Summer is gone and you just can't help but know autumn has arrived with all the pumpkin recipes floating around, the large pumpkins in the grocery stores waiting to be carved and scary props everywhere prepping for Halloween. But the great thing about October is my birthday will soon be coming up! Despite not being a huge fan of the slightly cooler evenings (yes, even in Florida), I just love being a Libran.
Perhaps I'll be super adventurous and try out some pumpkin recipes this fall, who knows? I had never been particularly attracted to it until Christmas dinner two years ago where I tried out Carrot Souffle from my mother-in-law. It was surprisingly delicious!

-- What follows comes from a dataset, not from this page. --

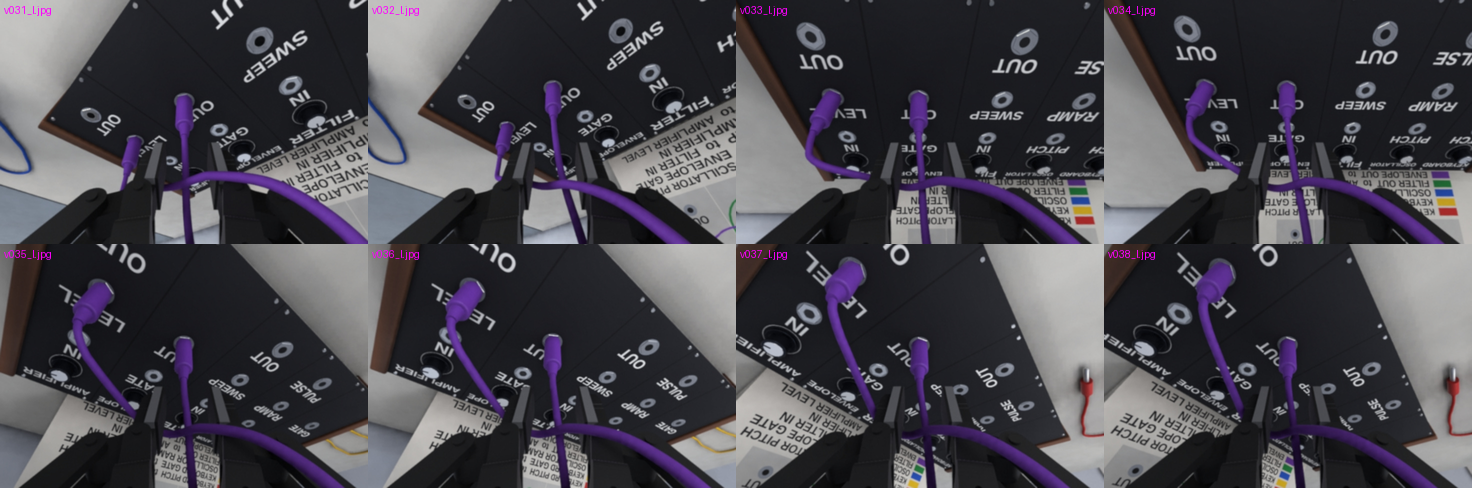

The recipe today has nothing to do with pumpkins but focuses instead on oysters and their pretty good marriage with eggs. Oysters seem to be one of the things where you either love them or hate them. So for lovers of oysters, here's something you can try.
The dish calls itself an omelette but the final product are roughly chopped up eggs mixed with oysters, garlic and chili, green onions and cilantro. What's wonderful and different about this dish is the crispy base, made from prepping a mixture of cornstarch and water before pouring in the eggs.
If it takes awhile for the cornstarch base to brown, don't despair, you're not doing it wrong. At first it will appear glutinous but keep at it and the water will eventually evaporate and the leftover skin will brown.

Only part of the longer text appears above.